Paris (AFP)

"Fifty brooms, brooms!" Jean Paul Gaultier, the terrible child of fashion hung up his scissors celebrating 50 years of career with a haute couture collection "recycled" in his latest fairy fashion show in Paris.

Her muses, the American pin-up Dita Von Teese or the Spanish actress Rossy de Palma responded present and played mini-shows at the prestigious Théâtre du Châtelet in "this great fashion show-show", the last for the 67-year-old fashion designer . He had announced last week to abandon fashion to discover other horizons.

Canadian model Coco Rocha did an Irish dance act, tops like Karlie Kloss, Bella and Gigi Hadid got into the game by taking attitudes for each outfit, an exercise in which we are not used to see during Fashion weeks.

Worn by two shirtless men, Amanda Lear paraded on the podium in tights and a shiny top. Actress Béatrice Dalle in a long black dress appeared to smoke and throw the cigarette butt on the podium.

The parade opened with a black coffin decorated by two conical cups made world famous by Madonna and from which came out the first mannequin, in white.

Couture was symbolically buried, but no regrets, but joy for this celebration where champagne was flowing and which ended with a dancing evening in the night.

"The best is ahead," says Jean Paul Gaultier in the note of intent for the parade without revealing his future project.

Even in normal times, the parades of the French couturier were out of the ordinary: transgressive and cheerful, they were accompanied by notes full of humor and puns to describe the outfits inspired by punks, burlesque or transgender, but always perfectly cut.

For the latter, he let go, presenting his iconic pieces such as corsets, diverted stripes, cut and reconstructed jeans or dresses made from old belts, all made from archival pieces.

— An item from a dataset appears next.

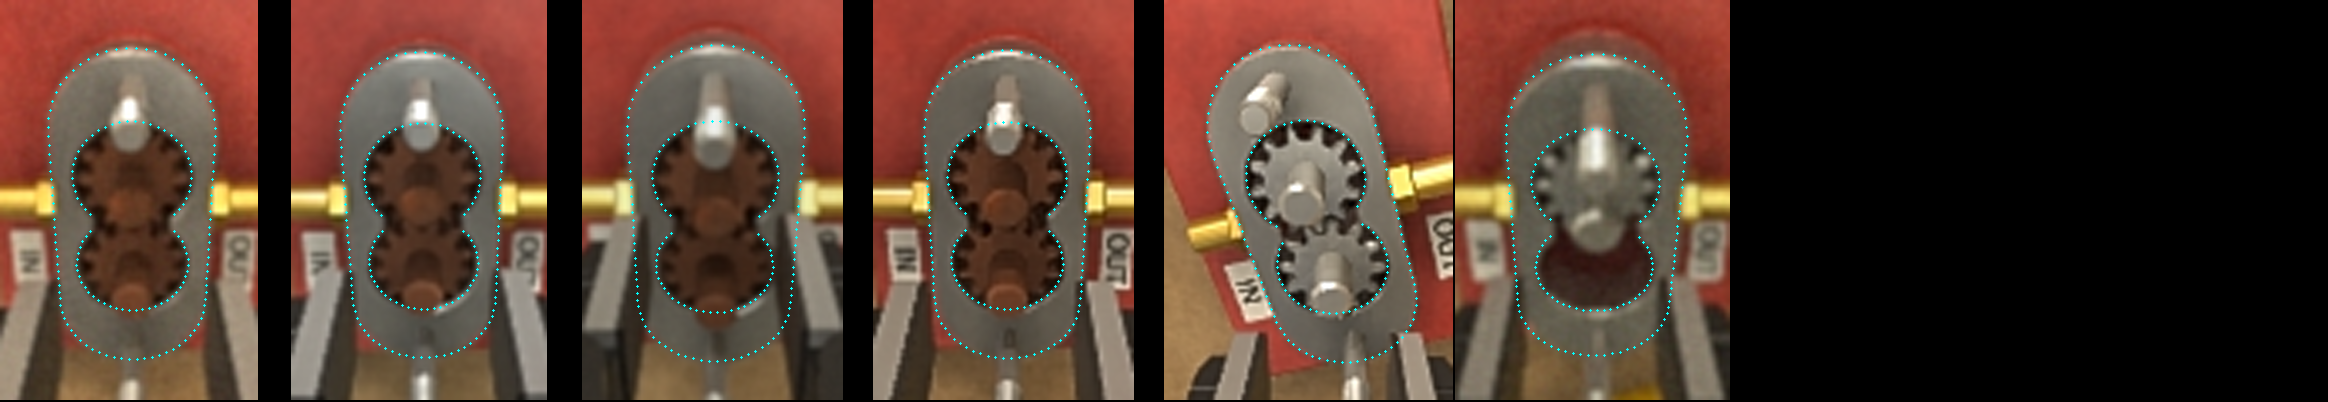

"There are too many clothes, do not throw them away, recycle them," calls the designer. "Farewell to the brand new, hello to the brand new!"

- "Provocative" talent -

"Body positive" and "gender fluid" before the hour, he had men wear skirts and make-up and shaken up the elitist world of fashion with his subversive vision of beauty.

He created the revolution by being one of the first to parade senior models and overweight or tattooed women.

Since his first collections, Gaultier has mixed genres, sexes, eras, the banter of popular streets and the distinction of beautiful neighborhoods: chic rappers, sleek geishas, ​​corseted casseroles and men in skirts and high heels.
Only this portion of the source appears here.